Sciences - Santé

Trois scientifiques connus dans leurs domaines aux Etats-Unis ont été poussés à la démission depuis dix jours après des révélations accablantes sur leurs méthodes, signe de la vigilance accrue de la communauté scientifique sur les questions de déontologie.

La chute la plus spectaculaire concerne l'ancien médecin-chef du grand centre de lutte contre le cancer Memorial Sloan Kettering, à New York: José Baselga, auteur de centaines d'articles de recherche sur le cancer.

ProPublica, organisation de journalisme d'investigation, et le New York Times ont révélé le 8 septembre que le médecin avait omis de déclarer dans des dizaines d'articles de recherche qu'il avait reçu des millions de dollars de compagnies pharmaceutiques et médicales, alors que ces déclarations sont généralement requises par les revues.

Les liens entre un médecin conduisant un essai clinique et les fabricants du médicament ou du matériel médical utilisé dans l'étude peuvent influer sur la méthodologie et, in fine, les résultats.

Mais les revues ne vérifient pas elles-mêmes l'exhaustivité des déclarations des auteurs.

Rattrapé par le scandale, le docteur Baselga a démissionné le 13 septembre.

Expert de l'alimentation 

Vient ensuite le cas du professeur de marketing Brian Wansink, de la prestigieuse université Cornell, directeur du laboratoire sur l'alimentation et les marques.

Il s'était fait un nom grâce à des études souvent reprises dans les médias, telles que sur les pizzas, les buffets à volonté, ou l'appétit des enfants.

Ses ennuis ont commencé en 2017, des chercheurs ayant relevé des anomalies et des résultats étonnamment positifs dans des dizaines de ses articles. Puis en février, BuzzFeed a publié des messages dans lesquels il encourageait une chargée de recherche à extraire de ses données des résultats susceptibles de devenir "viraux".

Jeudi, après une enquête d'un an, Cornell a annoncé que le professeur Wansink avait commis "des fautes professionnelles", énumérant une litanie de problèmes sur ses résultats et ses méthodes. Il démissionnera à la fin de l'année académique, et n'enseignera plus d'ici là. Il a nié toute fraude.

Treize de ses articles ont déjà été retirés par des revues.

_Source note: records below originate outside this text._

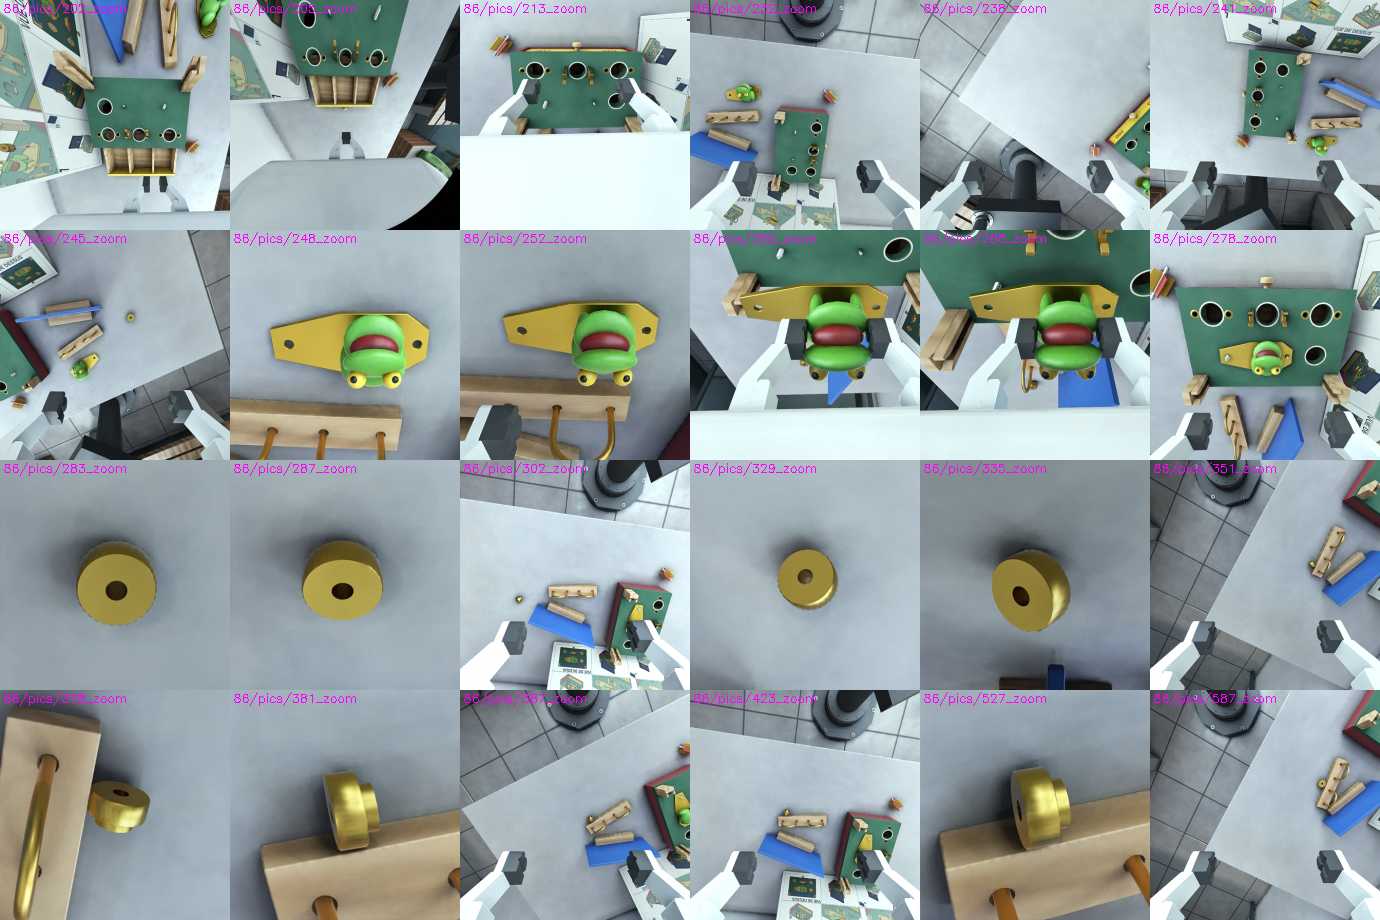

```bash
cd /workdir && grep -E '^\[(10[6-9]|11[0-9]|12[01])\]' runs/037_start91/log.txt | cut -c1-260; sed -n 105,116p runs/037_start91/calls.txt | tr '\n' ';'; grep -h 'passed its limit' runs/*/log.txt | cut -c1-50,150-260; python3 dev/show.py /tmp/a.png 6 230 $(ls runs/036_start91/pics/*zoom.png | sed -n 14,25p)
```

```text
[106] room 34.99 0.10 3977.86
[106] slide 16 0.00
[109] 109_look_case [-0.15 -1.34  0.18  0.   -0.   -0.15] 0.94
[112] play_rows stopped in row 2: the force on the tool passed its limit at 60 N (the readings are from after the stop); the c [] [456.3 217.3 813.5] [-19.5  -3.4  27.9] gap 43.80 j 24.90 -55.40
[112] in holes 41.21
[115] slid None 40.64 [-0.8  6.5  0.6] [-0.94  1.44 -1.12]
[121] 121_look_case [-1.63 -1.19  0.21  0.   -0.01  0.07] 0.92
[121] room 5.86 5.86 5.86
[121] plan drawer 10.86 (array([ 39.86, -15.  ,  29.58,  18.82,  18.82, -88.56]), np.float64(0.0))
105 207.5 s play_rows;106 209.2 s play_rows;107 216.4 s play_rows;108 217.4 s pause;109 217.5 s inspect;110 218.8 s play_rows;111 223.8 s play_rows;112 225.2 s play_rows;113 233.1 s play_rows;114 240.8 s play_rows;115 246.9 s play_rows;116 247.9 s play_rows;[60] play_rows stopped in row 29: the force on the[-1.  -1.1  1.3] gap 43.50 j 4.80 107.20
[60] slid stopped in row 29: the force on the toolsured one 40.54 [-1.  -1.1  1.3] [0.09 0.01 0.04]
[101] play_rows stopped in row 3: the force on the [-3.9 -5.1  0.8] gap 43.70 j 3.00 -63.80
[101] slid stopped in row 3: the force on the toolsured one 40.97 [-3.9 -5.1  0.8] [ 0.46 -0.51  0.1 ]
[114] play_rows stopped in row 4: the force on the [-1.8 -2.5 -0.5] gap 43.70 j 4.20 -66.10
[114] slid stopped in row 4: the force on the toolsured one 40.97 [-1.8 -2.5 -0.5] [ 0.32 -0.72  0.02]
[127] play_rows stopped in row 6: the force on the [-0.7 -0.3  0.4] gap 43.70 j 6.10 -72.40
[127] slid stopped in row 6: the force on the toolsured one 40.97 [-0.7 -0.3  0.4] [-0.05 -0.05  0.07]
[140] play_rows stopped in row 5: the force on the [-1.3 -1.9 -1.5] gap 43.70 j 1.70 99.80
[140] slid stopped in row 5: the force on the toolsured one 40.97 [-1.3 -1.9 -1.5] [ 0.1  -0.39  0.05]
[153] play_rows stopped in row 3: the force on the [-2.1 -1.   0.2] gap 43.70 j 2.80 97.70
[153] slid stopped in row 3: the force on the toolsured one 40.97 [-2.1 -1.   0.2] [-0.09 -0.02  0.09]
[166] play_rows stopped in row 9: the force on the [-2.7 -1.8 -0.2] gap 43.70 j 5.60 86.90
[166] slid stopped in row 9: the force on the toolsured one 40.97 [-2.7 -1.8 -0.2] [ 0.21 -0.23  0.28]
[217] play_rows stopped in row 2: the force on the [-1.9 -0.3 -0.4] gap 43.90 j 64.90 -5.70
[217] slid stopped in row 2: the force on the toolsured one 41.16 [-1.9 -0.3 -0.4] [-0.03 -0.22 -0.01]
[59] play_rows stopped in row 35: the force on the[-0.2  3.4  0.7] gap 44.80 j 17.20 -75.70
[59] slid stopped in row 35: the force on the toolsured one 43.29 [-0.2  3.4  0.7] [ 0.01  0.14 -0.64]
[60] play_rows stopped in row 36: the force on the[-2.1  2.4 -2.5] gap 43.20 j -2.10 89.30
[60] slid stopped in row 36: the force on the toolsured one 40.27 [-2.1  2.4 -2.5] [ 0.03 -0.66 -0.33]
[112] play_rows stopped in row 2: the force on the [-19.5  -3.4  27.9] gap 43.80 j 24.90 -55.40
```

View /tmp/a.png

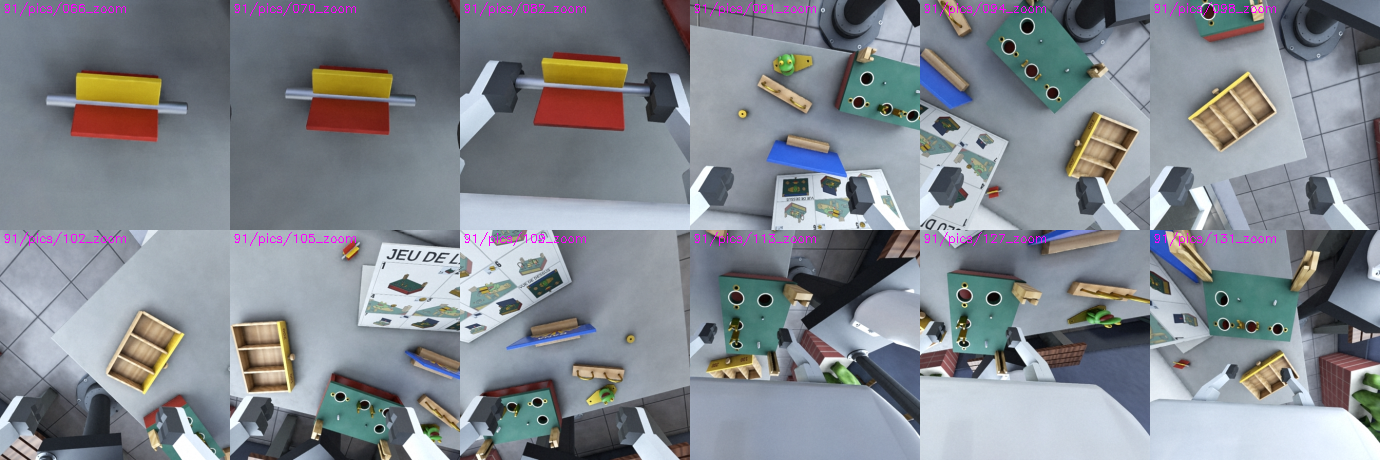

Dernier cas, un professeur de santé publique à l'université Dartmouth College, Gilbert Welch, a démissionné la semaine dernière, accusé par son université de plagiat dans un article publié dans le New England Journal of Medicine, la revue médicale américaine la plus cotée.

Question de carrière 

"La bonne nouvelle est que de nombreuses affaires commencent enfin à éclater au grand jour", explique à l'AFP Ivan Oransky, cofondateur du site Retraction Watch, qui enquête sur les bonnes pratiques des chercheurs, tout en soulignant qu'il ne s'agissait que de la partie émergée de "l'iceberg".

"Pendant des années, les scientifiques refusaient de parler des problèmes au sein de la recherche parce qu'ils craignaient que cela n'érode la confiance envers la science, ou que cela n'aide les forces antisciences", poursuit Ivan Oransky.

Mais le silence fait perdurer les problèmes, dit-il. Selon lui, une plus grande transparence permettra au grand public de mieux comprendre le processus scientifique.

"Il faut constamment rappeler que la science est une affaire humaine", assure-t-il. "Les humains font des erreurs... parfois pire".

L'attention a longtemps porté sur les conflits d'intérêts financiers, notamment en raison de l'influence de l'industrie pharmaceutique.

L'affaire Wansink illustre que les conflits d'intérêts liés à la réputation sont tout aussi centraux. Dans le monde académique, la carrière se construit largement en fonction du nombre de publications et de la qualité des revues.

Les chercheurs sont en concurrence pour produire des résultats positifs, nouveaux et nets... alors qu'il faudrait également récompenser les travaux qui produisent des résultats négatifs et ceux qui renforcent des résultats antérieurs, dit à l'AFP Brian Nosek, professeur de psychologie à l'Université de Virginie et directeur du Center for Open Science, un centre qui promeut des règles de transparence scientifique.

"Ce qui est bon pour le chercheur ne l'est pas forcément pour la recherche", dit-il. "Le système de récompenses est fondé uniquement sur le résultat", regrette-t-il.

Mais changer le système nécessiterait l'adoption de règles plus strictes de tous les acteurs: universités, centres de recherche médicale, institutions de financement et revues.

Depuis dix ans, "la transparence a beaucoup progressé", dit Brian Nosek, notamment dans les revues. Mais, souligne-t-il, "les universités et les centres médicaux sont les plus lents".